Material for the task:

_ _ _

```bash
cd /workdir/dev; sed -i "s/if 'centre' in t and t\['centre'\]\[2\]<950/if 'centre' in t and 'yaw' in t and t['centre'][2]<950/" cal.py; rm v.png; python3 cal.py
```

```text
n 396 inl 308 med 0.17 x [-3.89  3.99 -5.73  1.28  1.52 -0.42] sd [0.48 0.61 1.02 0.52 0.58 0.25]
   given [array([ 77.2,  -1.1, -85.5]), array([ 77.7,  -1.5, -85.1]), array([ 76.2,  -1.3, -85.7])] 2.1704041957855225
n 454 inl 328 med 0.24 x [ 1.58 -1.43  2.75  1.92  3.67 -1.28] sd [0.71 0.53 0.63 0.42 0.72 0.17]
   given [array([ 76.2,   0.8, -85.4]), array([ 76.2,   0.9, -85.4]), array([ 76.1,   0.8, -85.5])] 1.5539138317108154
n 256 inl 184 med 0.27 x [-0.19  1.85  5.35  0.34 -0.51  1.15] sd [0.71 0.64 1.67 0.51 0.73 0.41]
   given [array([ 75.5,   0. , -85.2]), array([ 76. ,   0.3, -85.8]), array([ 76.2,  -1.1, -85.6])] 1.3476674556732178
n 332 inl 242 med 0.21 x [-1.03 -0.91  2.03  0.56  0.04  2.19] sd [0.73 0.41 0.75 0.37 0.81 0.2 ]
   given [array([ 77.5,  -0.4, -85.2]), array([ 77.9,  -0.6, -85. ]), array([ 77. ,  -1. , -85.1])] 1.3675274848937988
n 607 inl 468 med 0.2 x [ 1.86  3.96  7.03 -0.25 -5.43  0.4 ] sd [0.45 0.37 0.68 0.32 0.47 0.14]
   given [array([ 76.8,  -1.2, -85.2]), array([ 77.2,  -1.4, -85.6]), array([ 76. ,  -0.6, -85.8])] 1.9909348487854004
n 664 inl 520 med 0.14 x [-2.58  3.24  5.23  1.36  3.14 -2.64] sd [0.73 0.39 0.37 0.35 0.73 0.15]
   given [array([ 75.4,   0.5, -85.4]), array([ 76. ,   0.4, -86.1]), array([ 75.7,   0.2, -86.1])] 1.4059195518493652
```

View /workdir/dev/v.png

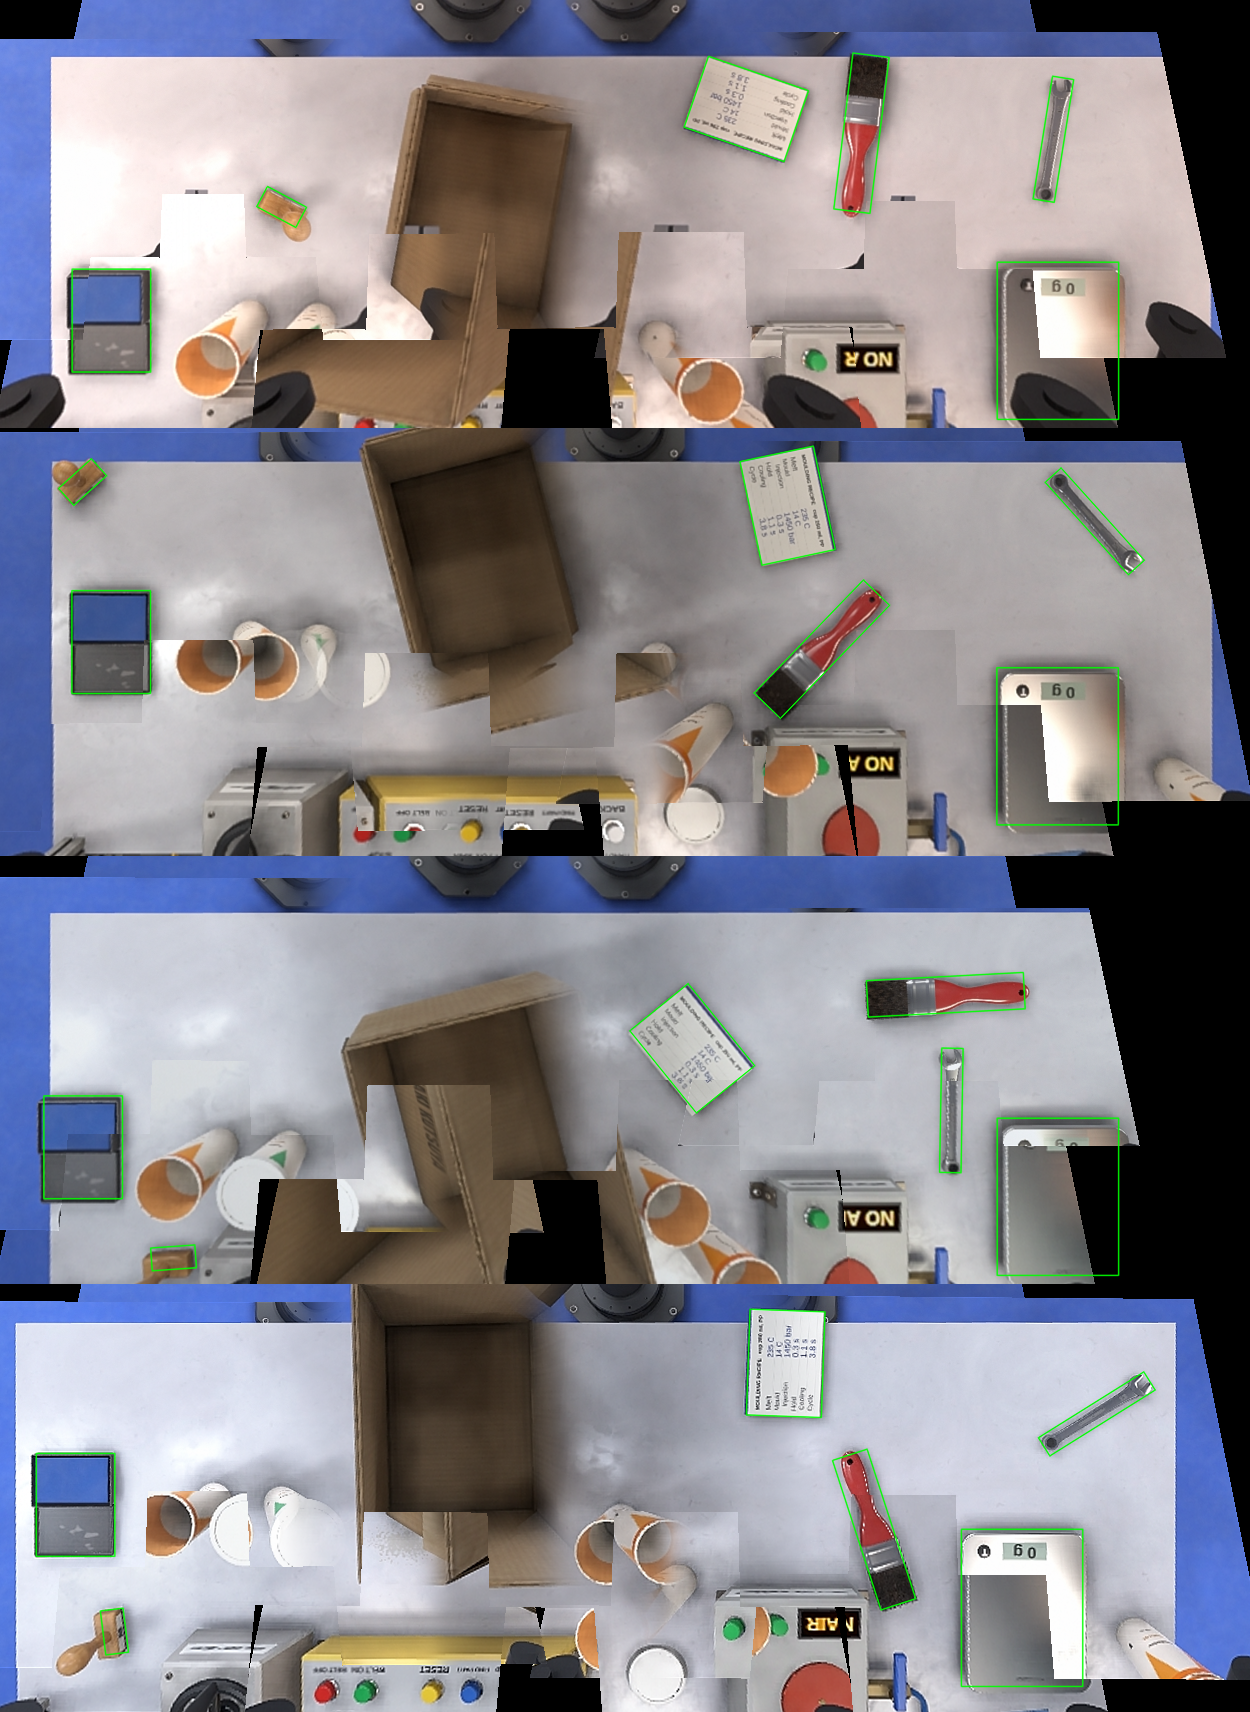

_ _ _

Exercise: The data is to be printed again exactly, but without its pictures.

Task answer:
```bash
cd /workdir/dev; sed -i "s/if 'centre' in t and t\['centre'\]\[2\]<950/if 'centre' in t and 'yaw' in t and t['centre'][2]<950/" cal.py; rm v.png; python3 cal.py
```

```text
n 396 inl 308 med 0.17 x [-3.89  3.99 -5.73  1.28  1.52 -0.42] sd [0.48 0.61 1.02 0.52 0.58 0.25]
   given [array([ 77.2,  -1.1, -85.5]), array([ 77.7,  -1.5, -85.1]), array([ 76.2,  -1.3, -85.7])] 2.1704041957855225
n 454 inl 328 med 0.24 x [ 1.58 -1.43  2.75  1.92  3.67 -1.28] sd [0.71 0.53 0.63 0.42 0.72 0.17]
   given [array([ 76.2,   0.8, -85.4]), array([ 76.2,   0.9, -85.4]), array([ 76.1,   0.8, -85.5])] 1.5539138317108154
n 256 inl 184 med 0.27 x [-0.19  1.85  5.35  0.34 -0.51  1.15] sd [0.71 0.64 1.67 0.51 0.73 0.41]
   given [array([ 75.5,   0. , -85.2]), array([ 76. ,   0.3, -85.8]), array([ 76.2,  -1.1, -85.6])] 1.3476674556732178
n 332 inl 242 med 0.21 x [-1.03 -0.91  2.03  0.56  0.04  2.19] sd [0.73 0.41 0.75 0.37 0.81 0.2 ]
   given [array([ 77.5,  -0.4, -85.2]), array([ 77.9,  -0.6, -85. ]), array([ 77. ,  -1. , -85.1])] 1.3675274848937988
n 607 inl 468 med 0.2 x [ 1.86  3.96  7.03 -0.25 -5.43  0.4 ] sd [0.45 0.37 0.68 0.32 0.47 0.14]
   given [array([ 76.8,  -1.2, -85.2]), array([ 77.2,  -1.4, -85.6]), array([ 76. ,  -0.6, -85.8])] 1.9909348487854004
n 664 inl 520 med 0.14 x [-2.58  3.24  5.23  1.36  3.14 -2.64] sd [0.73 0.39 0.37 0.35 0.73 0.15]
   given [array([ 75.4,   0.5, -85.4]), array([ 76. ,   0.4, -86.1]), array([ 75.7,   0.2, -86.1])] 1.4059195518493652
```

View /workdir/dev/v.png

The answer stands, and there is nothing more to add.